Tuesday, December 9, 2008

How To Guarantee You'll Be Late For An Appointment

  1. Tell everyone at work that you MUST leave for an appointment at 5:30. FIVE THIRTY. 5-3-0.
  2. Call and confirm said appointment.
  3. Have completely insanely crazy day at work; stare incredulously at the clock that reads 5:25.
  4. At 5:43, still be at your desk.
  5. Finally leave. Forget computer cord and go back. Forget to shut light and go back.
  6. Seek an alternate route because your usual highway is shut down.
  7. Get caught behind the slowest driver in America as soon as you pull out of the parking lot.
  8. Somehow manage to find slowest driver in America's cousin on the highway.
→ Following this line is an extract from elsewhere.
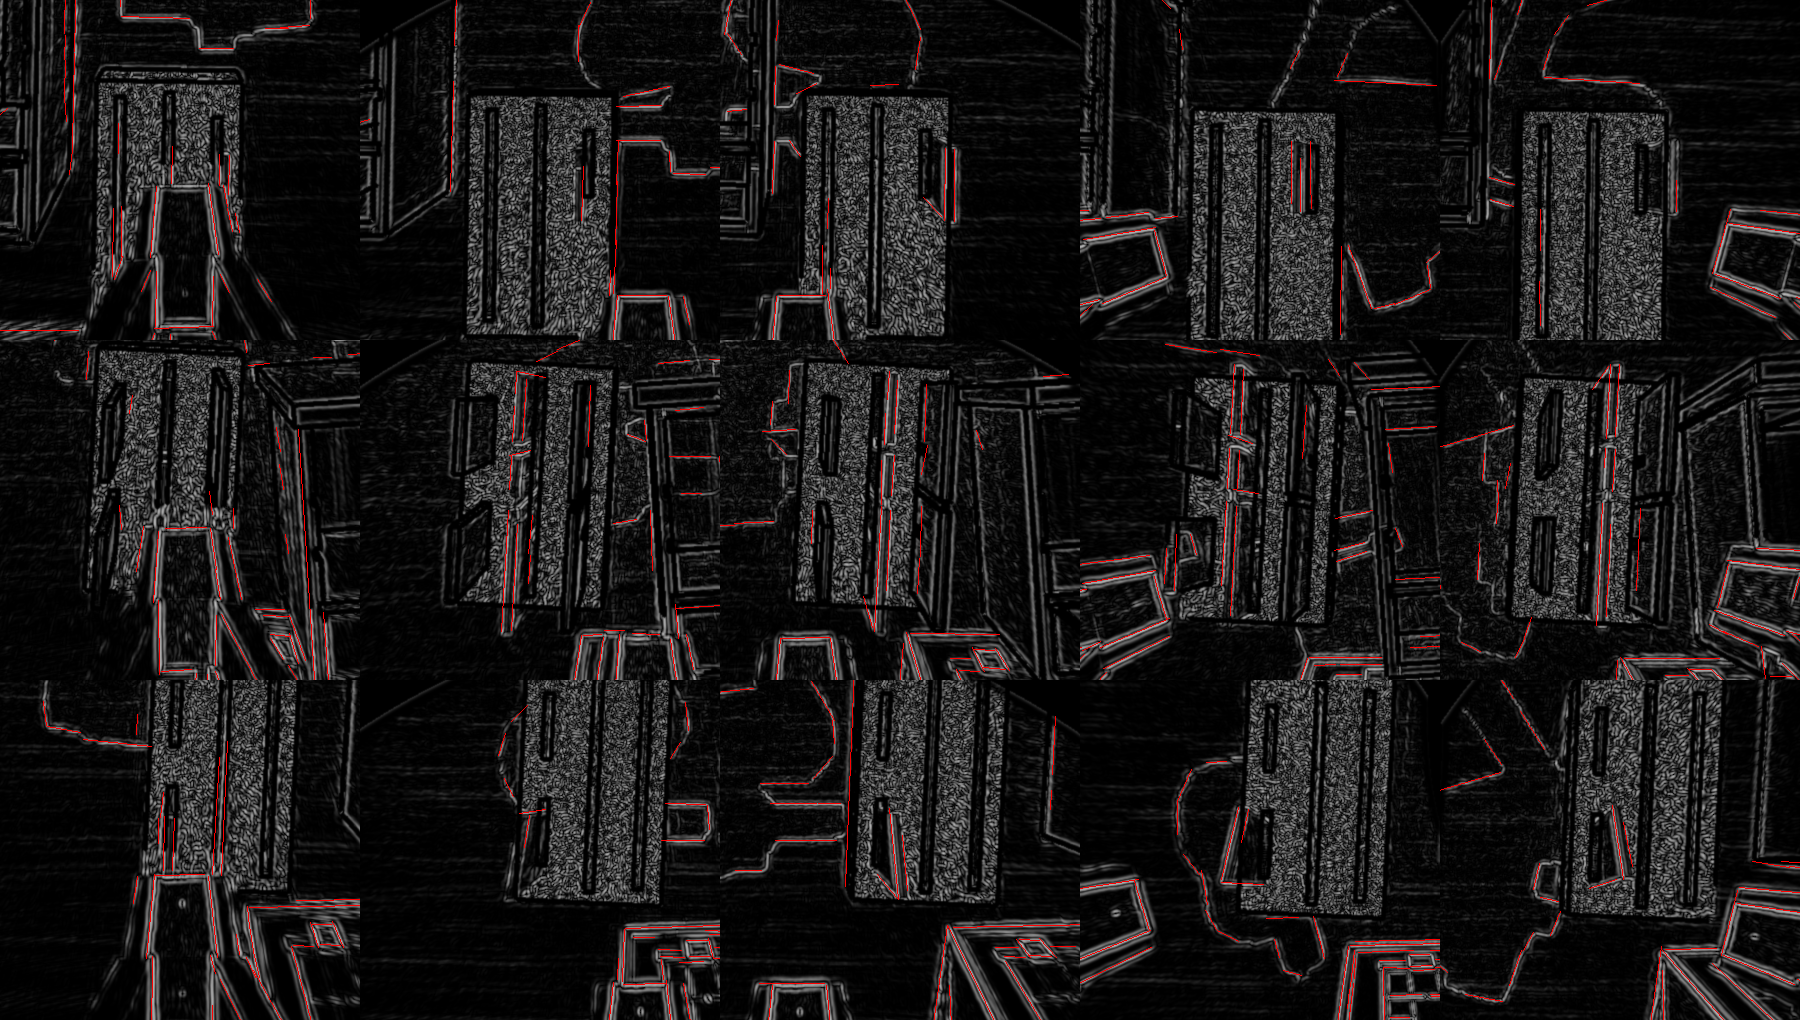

Follow him. Closely. Applaud when he moves over.
  9. Sit in ridiculous traffic due to accident re-route.
  10. Remember while driving that you don’t have any change for a tip. (Because the salon no longer allows you to put a tip on your credit card. WTF?)
  11. Scour the armrest for quarters.
  12. Emerge with only $1.50. Go back in for dimes.
  13. Debate calling and telling them you’re running late. Remember all the times they made YOU wait, and decide against it.
  14. Take the turn into the parking lot on two wheels. Park like an idiot.
  15. Smooth hair and walk in, head held high.
  16. Dump $4.00 in quarters, dimes and nickels on the counter and smile.

1 comment:

Sarah Elizabeth said...

Tipping the hairdresser is always awkward. I have no idea how much to leave? 10% 15% 20%?